The Philosophy of "Parenthesis Tasks"

  • A "Forced" Category: "Parenthesis" is not an official category; we are forcing this classification. Most of these tasks are derived from real-life programming needs (like LRU cache, git commits, etc.), and we use this umbrella term to group them.

    • TL;DR: It's a real-life motivated task.

  • Recursive Definition: A parenthesis is used to enclose an object, often to increase evaluation priority.

    • new_object = (old_object)
    • new_object = (old_object1)(old_object2)

  • The Umbrella Logic: Since this is a "forced" topic, we will use a "forced" solution technique. We will try to develop a unified way to view these problems.
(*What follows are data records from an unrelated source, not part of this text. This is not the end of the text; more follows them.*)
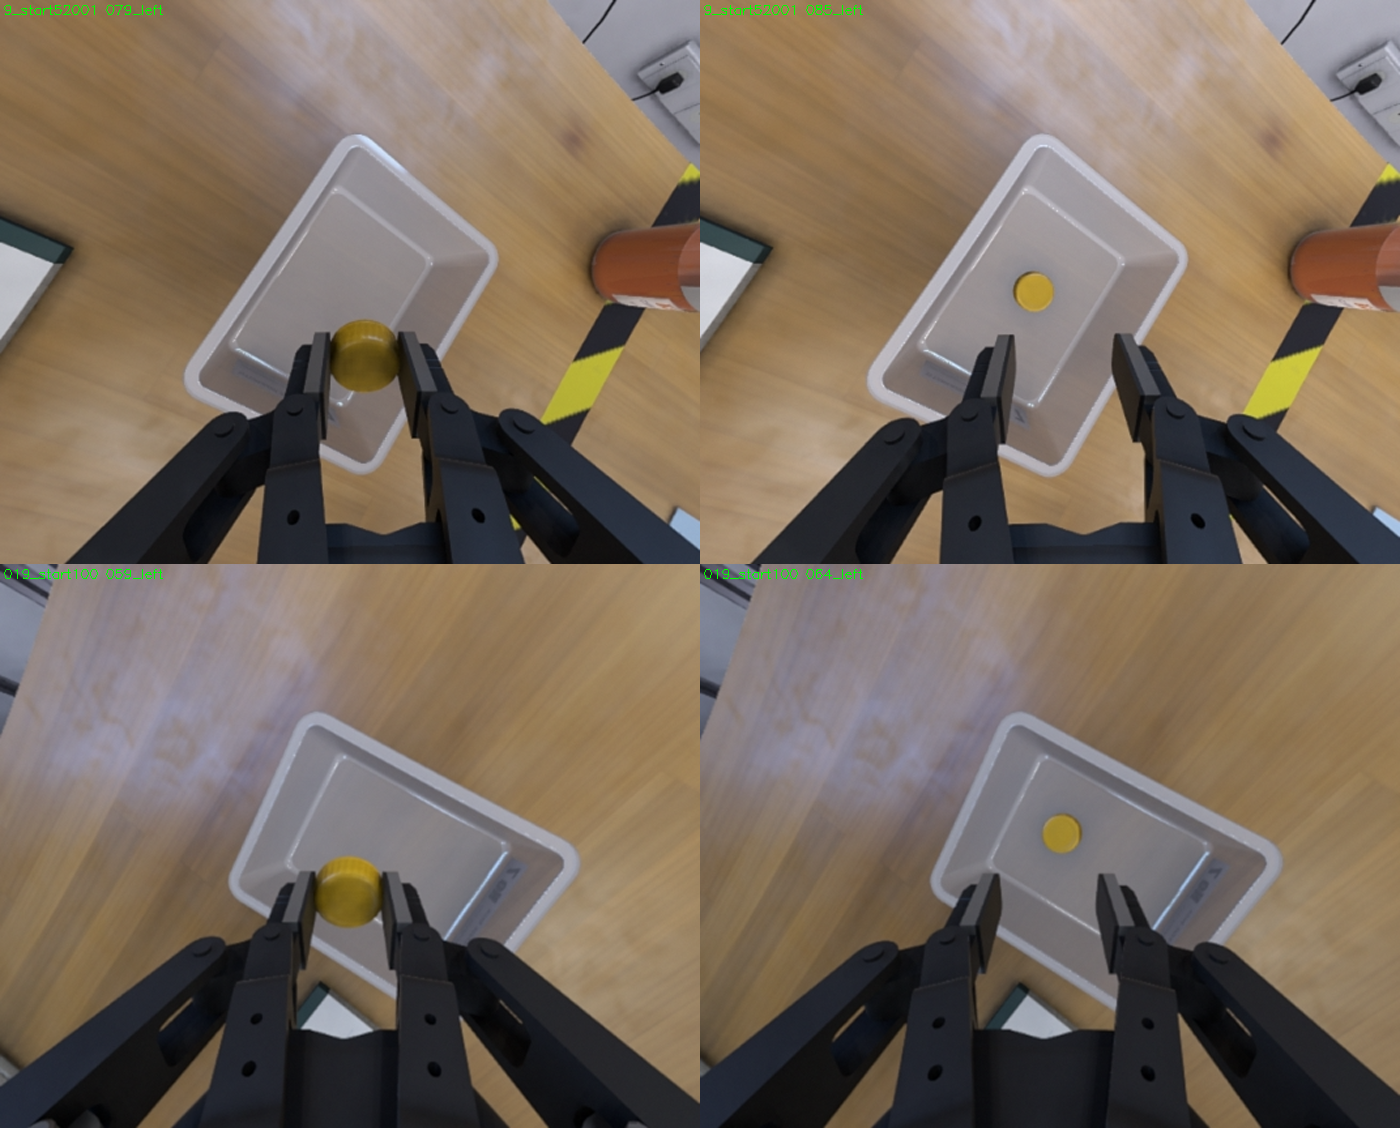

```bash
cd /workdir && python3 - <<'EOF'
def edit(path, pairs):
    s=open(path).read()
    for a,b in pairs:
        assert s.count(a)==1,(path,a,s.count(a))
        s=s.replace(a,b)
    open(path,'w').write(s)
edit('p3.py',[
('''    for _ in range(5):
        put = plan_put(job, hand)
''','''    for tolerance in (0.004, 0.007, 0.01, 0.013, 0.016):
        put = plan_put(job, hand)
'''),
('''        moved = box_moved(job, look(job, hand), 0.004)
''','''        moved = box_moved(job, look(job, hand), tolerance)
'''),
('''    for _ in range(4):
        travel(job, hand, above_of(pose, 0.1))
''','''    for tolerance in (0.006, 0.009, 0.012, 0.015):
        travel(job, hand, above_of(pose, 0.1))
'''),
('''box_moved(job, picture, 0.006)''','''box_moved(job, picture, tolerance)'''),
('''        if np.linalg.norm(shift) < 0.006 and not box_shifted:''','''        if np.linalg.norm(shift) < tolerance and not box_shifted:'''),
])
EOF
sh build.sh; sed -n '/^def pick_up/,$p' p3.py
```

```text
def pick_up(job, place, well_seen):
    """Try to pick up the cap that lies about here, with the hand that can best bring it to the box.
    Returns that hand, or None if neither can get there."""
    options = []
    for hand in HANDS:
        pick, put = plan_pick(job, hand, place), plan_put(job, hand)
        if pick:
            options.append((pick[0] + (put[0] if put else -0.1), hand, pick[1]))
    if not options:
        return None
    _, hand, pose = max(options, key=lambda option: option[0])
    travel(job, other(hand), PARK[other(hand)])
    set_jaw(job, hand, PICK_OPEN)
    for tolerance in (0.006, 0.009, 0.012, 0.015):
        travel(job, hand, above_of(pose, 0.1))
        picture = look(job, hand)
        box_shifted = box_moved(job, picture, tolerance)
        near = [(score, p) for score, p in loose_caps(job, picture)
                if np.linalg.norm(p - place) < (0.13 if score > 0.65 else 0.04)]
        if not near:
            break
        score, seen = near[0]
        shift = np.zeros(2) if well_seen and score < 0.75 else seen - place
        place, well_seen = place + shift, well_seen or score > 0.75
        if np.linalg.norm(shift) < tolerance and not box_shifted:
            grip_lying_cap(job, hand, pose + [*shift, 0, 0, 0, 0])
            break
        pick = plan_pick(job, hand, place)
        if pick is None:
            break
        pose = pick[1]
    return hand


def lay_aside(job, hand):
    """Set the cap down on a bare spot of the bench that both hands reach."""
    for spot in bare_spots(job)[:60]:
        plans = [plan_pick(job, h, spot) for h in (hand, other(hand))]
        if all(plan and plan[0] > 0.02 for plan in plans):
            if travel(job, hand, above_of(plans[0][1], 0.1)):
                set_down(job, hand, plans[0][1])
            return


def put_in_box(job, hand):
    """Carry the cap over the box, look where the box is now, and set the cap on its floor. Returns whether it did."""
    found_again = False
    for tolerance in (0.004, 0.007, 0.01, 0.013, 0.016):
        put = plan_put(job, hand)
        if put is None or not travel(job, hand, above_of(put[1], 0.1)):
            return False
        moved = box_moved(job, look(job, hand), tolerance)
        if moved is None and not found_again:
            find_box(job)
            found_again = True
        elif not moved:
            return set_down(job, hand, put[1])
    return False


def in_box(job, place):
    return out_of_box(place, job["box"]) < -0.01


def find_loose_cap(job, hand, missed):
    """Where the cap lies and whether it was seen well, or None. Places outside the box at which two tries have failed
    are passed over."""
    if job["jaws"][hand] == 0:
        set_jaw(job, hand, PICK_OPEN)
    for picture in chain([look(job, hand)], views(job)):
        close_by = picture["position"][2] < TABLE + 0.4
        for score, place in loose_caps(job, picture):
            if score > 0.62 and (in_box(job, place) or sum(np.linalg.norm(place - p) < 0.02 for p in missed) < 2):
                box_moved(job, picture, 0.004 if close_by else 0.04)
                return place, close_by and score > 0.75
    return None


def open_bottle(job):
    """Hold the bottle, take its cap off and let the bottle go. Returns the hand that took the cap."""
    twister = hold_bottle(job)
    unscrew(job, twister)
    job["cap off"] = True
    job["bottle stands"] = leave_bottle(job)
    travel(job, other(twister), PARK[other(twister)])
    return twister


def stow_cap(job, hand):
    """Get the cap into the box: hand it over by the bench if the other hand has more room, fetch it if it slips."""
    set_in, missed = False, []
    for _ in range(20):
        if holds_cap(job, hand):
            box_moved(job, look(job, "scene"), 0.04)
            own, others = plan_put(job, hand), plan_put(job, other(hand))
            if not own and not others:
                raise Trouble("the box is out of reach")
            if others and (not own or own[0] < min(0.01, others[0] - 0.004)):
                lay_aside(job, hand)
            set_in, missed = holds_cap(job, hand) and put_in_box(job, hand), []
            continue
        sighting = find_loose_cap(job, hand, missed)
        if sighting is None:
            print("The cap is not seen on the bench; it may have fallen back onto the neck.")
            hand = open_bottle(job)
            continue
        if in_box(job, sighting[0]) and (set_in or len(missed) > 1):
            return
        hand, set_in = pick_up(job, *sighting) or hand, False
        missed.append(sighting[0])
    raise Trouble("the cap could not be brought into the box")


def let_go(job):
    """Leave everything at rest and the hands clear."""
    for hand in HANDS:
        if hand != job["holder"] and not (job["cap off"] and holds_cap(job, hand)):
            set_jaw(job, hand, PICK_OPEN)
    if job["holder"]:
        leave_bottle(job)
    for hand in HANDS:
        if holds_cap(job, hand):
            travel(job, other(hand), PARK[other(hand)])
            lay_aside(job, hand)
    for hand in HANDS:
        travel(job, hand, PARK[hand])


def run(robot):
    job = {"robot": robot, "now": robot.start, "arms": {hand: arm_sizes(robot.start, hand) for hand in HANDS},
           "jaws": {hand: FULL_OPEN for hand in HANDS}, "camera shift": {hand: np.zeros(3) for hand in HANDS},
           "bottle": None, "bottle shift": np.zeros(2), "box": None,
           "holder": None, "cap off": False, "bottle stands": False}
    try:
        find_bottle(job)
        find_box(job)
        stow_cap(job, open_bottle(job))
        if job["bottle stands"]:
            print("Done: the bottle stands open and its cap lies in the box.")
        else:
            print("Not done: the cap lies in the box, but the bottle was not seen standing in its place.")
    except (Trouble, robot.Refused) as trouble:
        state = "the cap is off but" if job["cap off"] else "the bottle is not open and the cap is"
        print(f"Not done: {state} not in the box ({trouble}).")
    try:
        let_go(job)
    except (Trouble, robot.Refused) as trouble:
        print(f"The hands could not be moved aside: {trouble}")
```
Rethinking the Tool: The Stack

  • Don't Call it "Stack": "Stack" implies something vertical. In these tasks, think of it as a dynamic horizontal list.

    • It is a list where we can add or remove from the end.

  • The Common Prefix Logic:

    • Add: Incremental change.
    • Remove & Add: Implies the prefix remains common. This allows us to maintain processing done on that prefix (like an "Undo" button in an editor).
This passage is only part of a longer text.